IDE

Is Your IDE Limiting Your Company Technology Choices? Or Is It Trust?

3 min read
Is Your IDE Limiting Your Company Technology Choices? Or Is It Trust?
Photo by Ronda Dorsey / Unsplash

So far, I have worked in two places where I have found a sad problem that I think it’s more common than I thought: having your codebase tightly coupled to your IDE.

I remember the first time I found this, I just had my first job as a tech lead for a team of Java developers. I remember that after the first day that mostly was paperwork, they showed me the place where I would sit and my machine. After that, someone sent me an email with the Standard Operation Procedure (SOP) to set up your environment.

Now, does having a SOP for something that I think should be trivial such as setting up your development environment triggers an alarm to you? At that time, with my experience at that point, it didn’t. But if I remember correctly, that document was 9 to 10 pages long removing parts like the title, table of contents and version tracking (yeah, at that time nobody used wikis to version their documents!). After reading it from top to bottom I just shook my head in disbelief.

They were running an ancient version of Eclipse at the time. And they also were tied to another very old version of Maven. They also had instructions to set up a few plugins that they had in zip format to import directly because they were discontinued. I also remember that you had to put a lot of stuff in your maven settings file in order to be able to download the dependencies of our only project… and a long list of etc.

The second time I had this problem was pretty recent, but I dare to say ten times worst. They had scripts that created the Eclipse configuration files and they saved those files to SCM. Now, of all the problems that you can imagine being the result of this, I can tell you a few:

  • Hardcoded paths: because you have to save your IDE configuration to SCM, you have to explicitly setup paths in special directories or your whole project won’t work.
  • Vendor Lock-in: The project won’t work on other IDEs because the configuration files are tied to the version of Eclipse that they were using, and because the version was provided by a vendor of a JEE server, the plugins also generate specific configurations that are not compatible with other versions of Eclipse.
  • Developer images of the operating system: the project won’t work at all if you use other than the specific image that they provide to developers because they need special directory structures for the project to work and special network drives setup for this.

Imagine working in such a project? I can tell you that it took me at least one week to have the applications working locally. Imagine the mental overhead that a build system like this is. From time to time I still get emails from other software developers asking how I managed to have my local environment working.

The consequences of this are that in both projects were stuck in this situation and if you wanted to upgrade, let’s say, your Java version, you were stuck to what the IDE supports. Quoting one of my coworkers, it’s a sad situation that your entire team or organization is limited to what your current IDE can do.

The problem with this kind of mistakes is that they force you to take more bad decisions. I can tell you that those developer images are the symptom of a deeply broken build process.

In my opinion, if you cannot build your entire application and run it with a single command I dare to say that you have problems.

The Underlying Problem

An IDE/Text editor is something personal, we as programmers do care about efficiency and our text editors or IDEs are personal choices that allow us to become more productive in our work. Some of us pick one because we see it as a bragging right.
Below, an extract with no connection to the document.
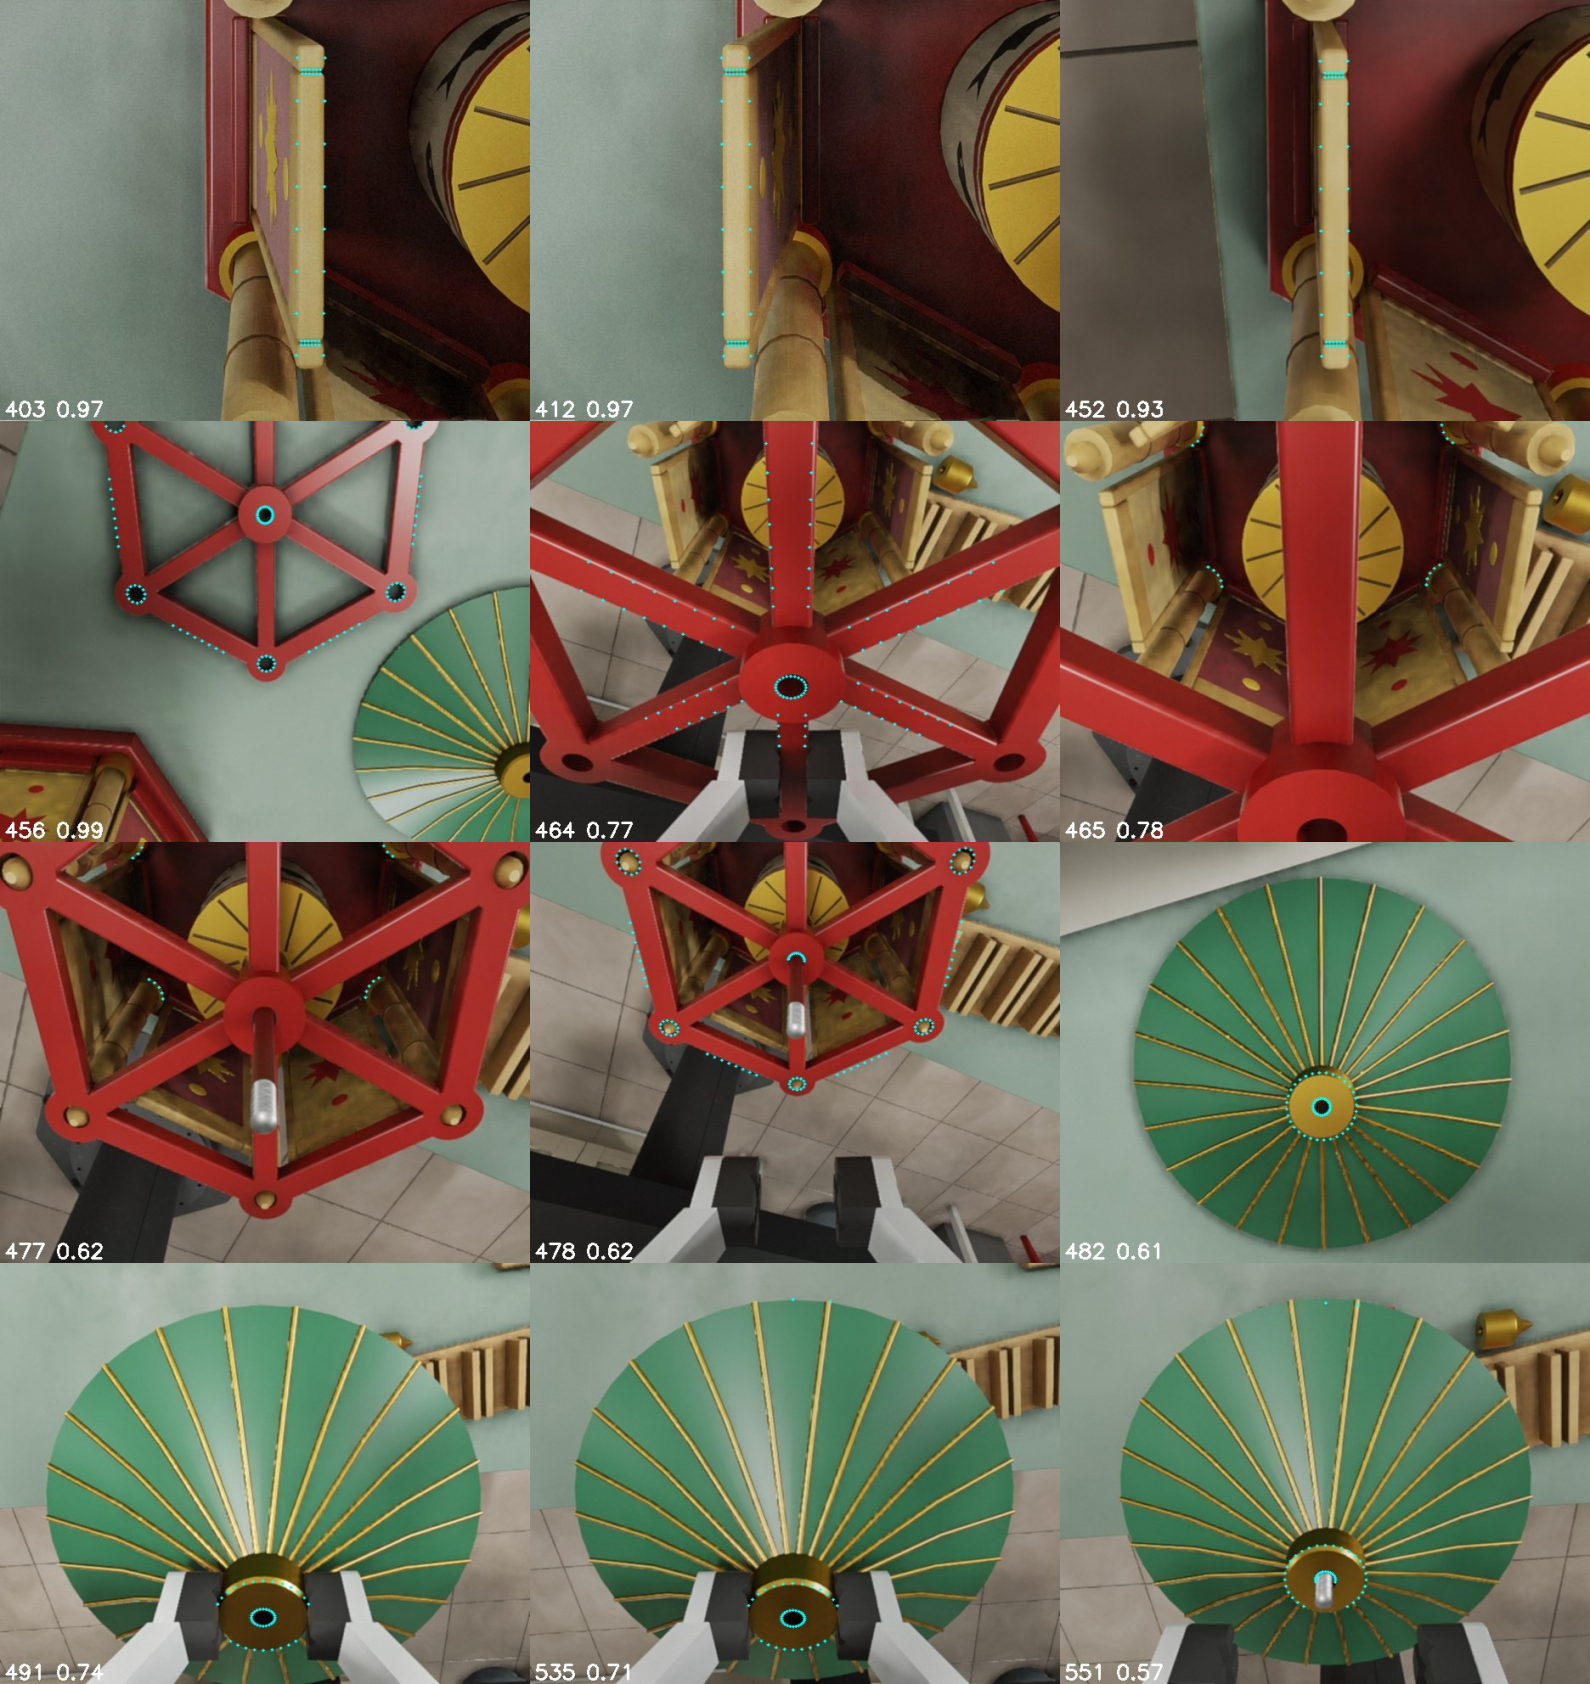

To the point of this article, in both these projects, someone decided that developers should use the same IDE all the time and dictated what they should do every step of the build process. This may look a logical choice for many reasons such as consistency but the underlying problem is about trust. If you do not trust your programmers to take trivial decisions such as use their own IDE I would dare to say that your organization has problems beyond these technical details.

Both projects had technical leaders that came to the wrong conclusions (that everyone should use the same IDE) with the proper reasoning (that consistency is good). The problem here is that their process focuses on preventing errors because that sounds so good when you think about it. But this kind of process “cripples innovation because it tries to prevent small mistakes” and it becomes a burden that does not prevent or even generates big mistakes (such as having a complex build process).